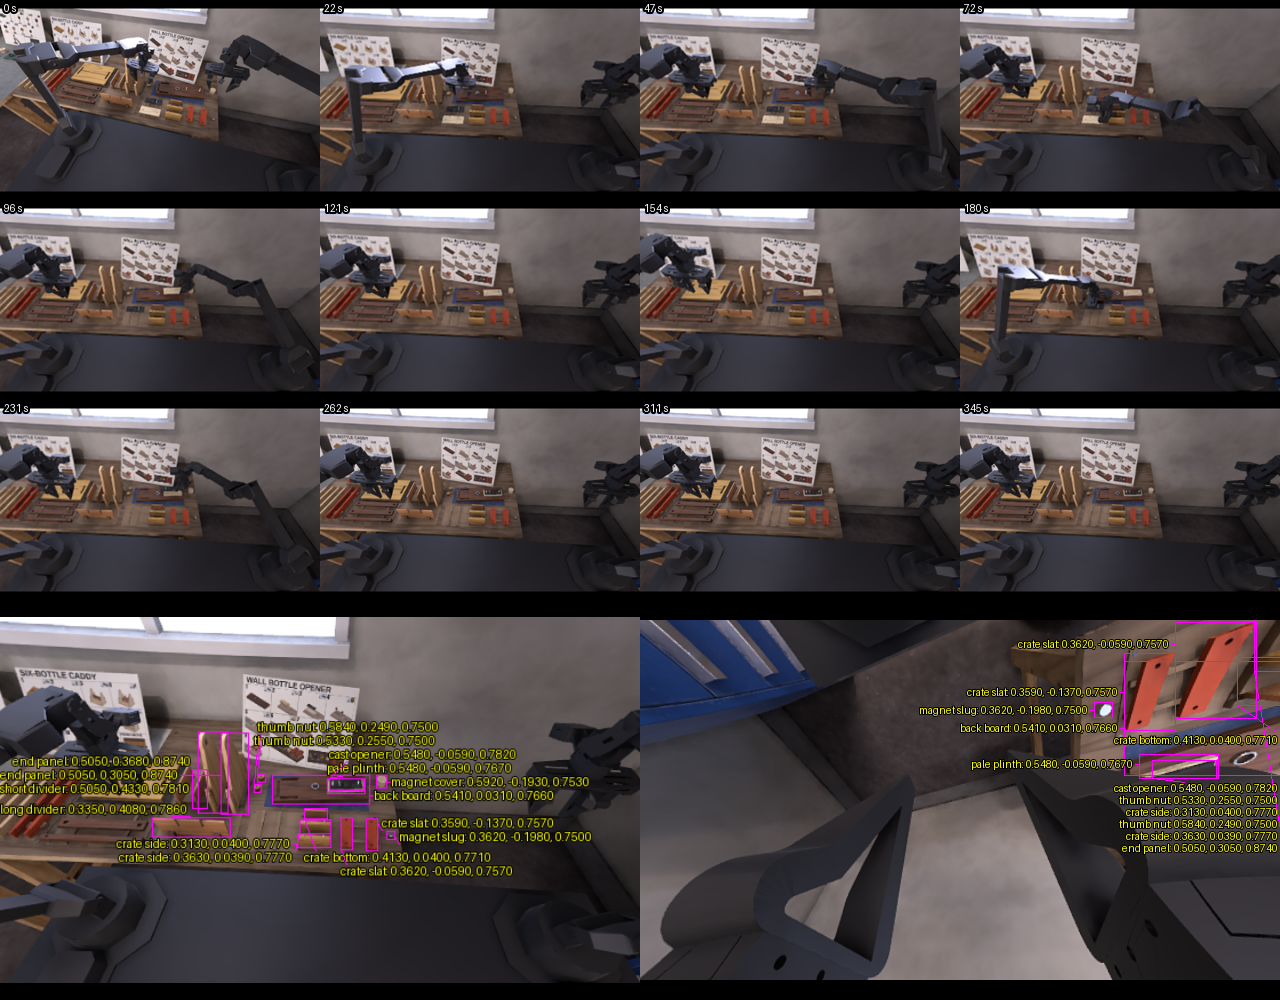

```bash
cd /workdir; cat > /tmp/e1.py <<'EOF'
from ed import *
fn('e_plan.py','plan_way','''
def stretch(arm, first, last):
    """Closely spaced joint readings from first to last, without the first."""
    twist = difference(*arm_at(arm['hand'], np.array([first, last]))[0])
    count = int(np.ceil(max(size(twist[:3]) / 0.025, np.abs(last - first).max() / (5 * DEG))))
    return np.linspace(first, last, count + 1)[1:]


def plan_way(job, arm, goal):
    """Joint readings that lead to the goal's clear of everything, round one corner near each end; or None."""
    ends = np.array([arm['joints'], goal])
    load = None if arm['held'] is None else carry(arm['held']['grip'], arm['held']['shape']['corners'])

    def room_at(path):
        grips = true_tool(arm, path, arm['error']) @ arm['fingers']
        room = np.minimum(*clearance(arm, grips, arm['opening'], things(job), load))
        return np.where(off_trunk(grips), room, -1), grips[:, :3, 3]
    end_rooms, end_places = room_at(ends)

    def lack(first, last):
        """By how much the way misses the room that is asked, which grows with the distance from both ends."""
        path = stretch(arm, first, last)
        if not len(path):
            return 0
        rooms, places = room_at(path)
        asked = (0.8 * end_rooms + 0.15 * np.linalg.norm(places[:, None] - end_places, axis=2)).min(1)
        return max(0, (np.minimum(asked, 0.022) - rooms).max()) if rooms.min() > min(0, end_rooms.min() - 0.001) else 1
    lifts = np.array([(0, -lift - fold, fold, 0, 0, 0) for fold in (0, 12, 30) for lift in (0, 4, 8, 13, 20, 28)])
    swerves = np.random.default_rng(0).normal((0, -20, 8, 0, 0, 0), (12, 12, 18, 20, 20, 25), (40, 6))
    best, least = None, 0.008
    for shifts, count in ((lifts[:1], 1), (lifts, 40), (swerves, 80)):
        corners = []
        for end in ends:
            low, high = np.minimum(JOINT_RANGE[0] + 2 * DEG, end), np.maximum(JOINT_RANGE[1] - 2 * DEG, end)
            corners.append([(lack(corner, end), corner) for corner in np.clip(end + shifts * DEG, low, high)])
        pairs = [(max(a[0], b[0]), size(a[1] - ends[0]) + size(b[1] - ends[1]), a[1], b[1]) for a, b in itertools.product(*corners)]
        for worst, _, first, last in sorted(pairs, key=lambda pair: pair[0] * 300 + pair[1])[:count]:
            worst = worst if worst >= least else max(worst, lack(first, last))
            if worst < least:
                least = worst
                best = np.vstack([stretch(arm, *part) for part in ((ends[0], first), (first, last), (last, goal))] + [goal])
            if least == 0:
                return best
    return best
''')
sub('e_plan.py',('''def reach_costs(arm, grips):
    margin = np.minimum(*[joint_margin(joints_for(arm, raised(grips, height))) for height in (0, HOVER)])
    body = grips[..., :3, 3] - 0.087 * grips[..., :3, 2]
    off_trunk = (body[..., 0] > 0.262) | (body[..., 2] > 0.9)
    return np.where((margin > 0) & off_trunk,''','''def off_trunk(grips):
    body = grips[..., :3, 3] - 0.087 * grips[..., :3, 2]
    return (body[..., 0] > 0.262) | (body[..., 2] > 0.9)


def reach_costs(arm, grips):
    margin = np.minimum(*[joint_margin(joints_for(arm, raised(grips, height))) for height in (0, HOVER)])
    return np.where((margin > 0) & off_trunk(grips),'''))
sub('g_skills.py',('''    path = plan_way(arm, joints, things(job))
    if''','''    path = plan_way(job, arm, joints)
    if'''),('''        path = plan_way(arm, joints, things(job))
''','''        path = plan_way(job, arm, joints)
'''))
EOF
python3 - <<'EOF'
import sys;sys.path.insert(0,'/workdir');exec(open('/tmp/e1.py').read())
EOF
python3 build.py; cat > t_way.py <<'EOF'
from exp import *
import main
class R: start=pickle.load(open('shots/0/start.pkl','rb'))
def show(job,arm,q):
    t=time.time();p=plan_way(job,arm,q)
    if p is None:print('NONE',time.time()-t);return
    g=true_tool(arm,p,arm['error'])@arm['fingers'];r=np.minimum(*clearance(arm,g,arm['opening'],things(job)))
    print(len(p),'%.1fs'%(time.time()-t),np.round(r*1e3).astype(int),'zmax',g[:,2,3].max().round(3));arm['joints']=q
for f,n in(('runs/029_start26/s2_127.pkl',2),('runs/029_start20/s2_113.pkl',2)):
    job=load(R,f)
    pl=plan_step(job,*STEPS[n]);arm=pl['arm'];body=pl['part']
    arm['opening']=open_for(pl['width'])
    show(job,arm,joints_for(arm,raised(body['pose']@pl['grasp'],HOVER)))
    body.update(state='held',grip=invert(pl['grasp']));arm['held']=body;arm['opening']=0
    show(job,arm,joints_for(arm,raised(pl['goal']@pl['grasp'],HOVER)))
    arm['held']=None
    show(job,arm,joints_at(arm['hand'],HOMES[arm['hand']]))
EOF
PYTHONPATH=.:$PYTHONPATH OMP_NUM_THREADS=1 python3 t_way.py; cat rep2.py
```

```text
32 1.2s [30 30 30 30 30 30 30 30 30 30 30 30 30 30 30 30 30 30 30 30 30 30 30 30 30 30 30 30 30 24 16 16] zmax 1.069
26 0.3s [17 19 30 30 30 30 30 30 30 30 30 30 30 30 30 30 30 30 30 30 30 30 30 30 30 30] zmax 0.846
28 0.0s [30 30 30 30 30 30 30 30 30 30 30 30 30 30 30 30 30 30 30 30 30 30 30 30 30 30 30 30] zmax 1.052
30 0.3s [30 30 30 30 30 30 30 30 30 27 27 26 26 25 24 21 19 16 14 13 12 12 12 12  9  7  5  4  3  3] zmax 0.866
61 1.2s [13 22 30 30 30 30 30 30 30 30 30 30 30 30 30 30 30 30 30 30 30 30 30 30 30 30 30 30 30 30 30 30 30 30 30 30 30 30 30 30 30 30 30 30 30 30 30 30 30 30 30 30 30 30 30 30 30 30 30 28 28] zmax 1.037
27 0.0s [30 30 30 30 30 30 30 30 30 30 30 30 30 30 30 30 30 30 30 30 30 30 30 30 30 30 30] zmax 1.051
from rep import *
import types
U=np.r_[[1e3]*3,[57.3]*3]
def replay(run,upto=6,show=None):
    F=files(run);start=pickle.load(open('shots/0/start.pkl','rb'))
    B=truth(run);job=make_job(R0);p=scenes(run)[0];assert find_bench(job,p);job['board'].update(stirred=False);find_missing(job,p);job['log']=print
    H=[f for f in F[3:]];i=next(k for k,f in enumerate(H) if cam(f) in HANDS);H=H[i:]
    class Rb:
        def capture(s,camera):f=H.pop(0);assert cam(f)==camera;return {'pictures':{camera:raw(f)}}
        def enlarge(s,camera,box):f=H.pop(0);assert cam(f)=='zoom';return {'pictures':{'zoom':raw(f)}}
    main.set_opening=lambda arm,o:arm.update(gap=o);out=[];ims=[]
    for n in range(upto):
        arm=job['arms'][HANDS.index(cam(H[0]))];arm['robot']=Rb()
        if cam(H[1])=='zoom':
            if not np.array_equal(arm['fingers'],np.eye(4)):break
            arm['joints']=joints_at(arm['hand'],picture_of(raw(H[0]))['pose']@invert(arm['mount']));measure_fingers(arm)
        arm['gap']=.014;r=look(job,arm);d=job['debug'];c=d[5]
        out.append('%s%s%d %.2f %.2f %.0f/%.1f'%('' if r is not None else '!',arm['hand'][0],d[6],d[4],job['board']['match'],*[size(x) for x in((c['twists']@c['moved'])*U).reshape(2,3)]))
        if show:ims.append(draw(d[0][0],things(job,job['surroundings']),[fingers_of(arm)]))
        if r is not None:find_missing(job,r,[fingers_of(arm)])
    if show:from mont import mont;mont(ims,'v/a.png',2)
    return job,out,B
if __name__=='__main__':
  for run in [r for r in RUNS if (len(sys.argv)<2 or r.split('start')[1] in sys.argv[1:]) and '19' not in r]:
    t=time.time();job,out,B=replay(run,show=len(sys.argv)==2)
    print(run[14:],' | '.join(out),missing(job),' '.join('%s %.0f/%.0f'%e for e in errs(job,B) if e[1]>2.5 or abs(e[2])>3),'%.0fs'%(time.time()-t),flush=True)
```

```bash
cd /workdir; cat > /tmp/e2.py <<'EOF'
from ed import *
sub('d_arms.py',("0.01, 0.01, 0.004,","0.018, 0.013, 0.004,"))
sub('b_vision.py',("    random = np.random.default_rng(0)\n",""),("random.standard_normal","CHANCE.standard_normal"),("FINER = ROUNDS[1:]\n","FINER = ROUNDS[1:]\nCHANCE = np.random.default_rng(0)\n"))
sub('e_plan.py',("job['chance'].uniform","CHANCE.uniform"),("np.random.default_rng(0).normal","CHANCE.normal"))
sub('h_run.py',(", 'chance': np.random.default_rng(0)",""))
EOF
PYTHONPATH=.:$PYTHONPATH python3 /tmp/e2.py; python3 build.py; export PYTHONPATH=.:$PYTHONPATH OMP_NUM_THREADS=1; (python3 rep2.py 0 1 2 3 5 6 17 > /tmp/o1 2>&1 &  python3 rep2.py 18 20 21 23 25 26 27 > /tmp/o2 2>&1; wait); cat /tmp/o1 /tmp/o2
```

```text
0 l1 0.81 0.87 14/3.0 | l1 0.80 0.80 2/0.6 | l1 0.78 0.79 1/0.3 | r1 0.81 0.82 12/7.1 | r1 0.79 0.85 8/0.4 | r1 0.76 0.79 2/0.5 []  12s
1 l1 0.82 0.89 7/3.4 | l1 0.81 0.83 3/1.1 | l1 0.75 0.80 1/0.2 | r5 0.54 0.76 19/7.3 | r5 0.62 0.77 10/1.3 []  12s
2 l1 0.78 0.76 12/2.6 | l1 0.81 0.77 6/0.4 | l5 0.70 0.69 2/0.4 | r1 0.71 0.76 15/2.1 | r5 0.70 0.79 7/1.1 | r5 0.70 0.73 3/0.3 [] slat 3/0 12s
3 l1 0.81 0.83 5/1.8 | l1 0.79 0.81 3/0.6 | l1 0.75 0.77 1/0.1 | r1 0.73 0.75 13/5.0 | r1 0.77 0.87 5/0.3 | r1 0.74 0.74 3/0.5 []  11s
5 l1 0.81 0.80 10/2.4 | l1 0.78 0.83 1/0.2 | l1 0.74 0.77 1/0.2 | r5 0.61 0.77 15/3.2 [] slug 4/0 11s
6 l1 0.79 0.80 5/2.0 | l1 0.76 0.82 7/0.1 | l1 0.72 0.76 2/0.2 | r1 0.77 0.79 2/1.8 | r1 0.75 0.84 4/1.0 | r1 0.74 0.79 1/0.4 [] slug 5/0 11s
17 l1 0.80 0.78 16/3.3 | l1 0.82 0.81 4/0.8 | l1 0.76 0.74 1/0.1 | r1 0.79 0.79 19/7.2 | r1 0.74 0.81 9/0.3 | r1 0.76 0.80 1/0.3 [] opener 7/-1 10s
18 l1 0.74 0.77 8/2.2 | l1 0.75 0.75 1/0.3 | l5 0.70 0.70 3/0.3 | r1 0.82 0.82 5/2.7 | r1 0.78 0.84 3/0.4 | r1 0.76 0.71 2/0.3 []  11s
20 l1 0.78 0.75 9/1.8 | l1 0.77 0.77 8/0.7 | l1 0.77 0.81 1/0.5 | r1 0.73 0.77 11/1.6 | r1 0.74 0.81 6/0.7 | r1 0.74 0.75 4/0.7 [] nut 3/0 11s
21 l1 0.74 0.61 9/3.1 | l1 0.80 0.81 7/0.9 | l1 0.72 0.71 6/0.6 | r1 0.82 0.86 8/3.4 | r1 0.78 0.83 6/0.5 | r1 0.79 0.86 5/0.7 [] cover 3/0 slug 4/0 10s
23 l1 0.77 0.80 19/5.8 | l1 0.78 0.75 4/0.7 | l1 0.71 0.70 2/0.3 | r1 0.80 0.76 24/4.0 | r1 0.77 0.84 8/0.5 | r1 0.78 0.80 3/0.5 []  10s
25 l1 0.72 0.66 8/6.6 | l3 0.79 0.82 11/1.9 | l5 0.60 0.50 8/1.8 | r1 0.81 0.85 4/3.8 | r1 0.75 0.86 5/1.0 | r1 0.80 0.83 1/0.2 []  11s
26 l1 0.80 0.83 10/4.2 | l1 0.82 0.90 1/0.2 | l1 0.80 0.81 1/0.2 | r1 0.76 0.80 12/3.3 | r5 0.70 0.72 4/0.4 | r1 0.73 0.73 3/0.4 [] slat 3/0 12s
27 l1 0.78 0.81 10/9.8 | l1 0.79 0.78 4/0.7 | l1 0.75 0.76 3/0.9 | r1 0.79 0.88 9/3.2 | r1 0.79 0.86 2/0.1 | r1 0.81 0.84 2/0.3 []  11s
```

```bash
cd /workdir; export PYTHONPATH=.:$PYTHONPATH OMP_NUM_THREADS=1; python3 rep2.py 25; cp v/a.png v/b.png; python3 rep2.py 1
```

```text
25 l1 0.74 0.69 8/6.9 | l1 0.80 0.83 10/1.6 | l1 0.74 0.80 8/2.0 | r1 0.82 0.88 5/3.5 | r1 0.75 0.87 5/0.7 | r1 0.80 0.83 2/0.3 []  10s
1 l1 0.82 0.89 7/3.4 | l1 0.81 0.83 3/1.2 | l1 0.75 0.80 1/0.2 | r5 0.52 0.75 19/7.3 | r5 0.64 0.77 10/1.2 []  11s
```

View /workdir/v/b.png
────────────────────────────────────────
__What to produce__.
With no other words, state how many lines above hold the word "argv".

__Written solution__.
2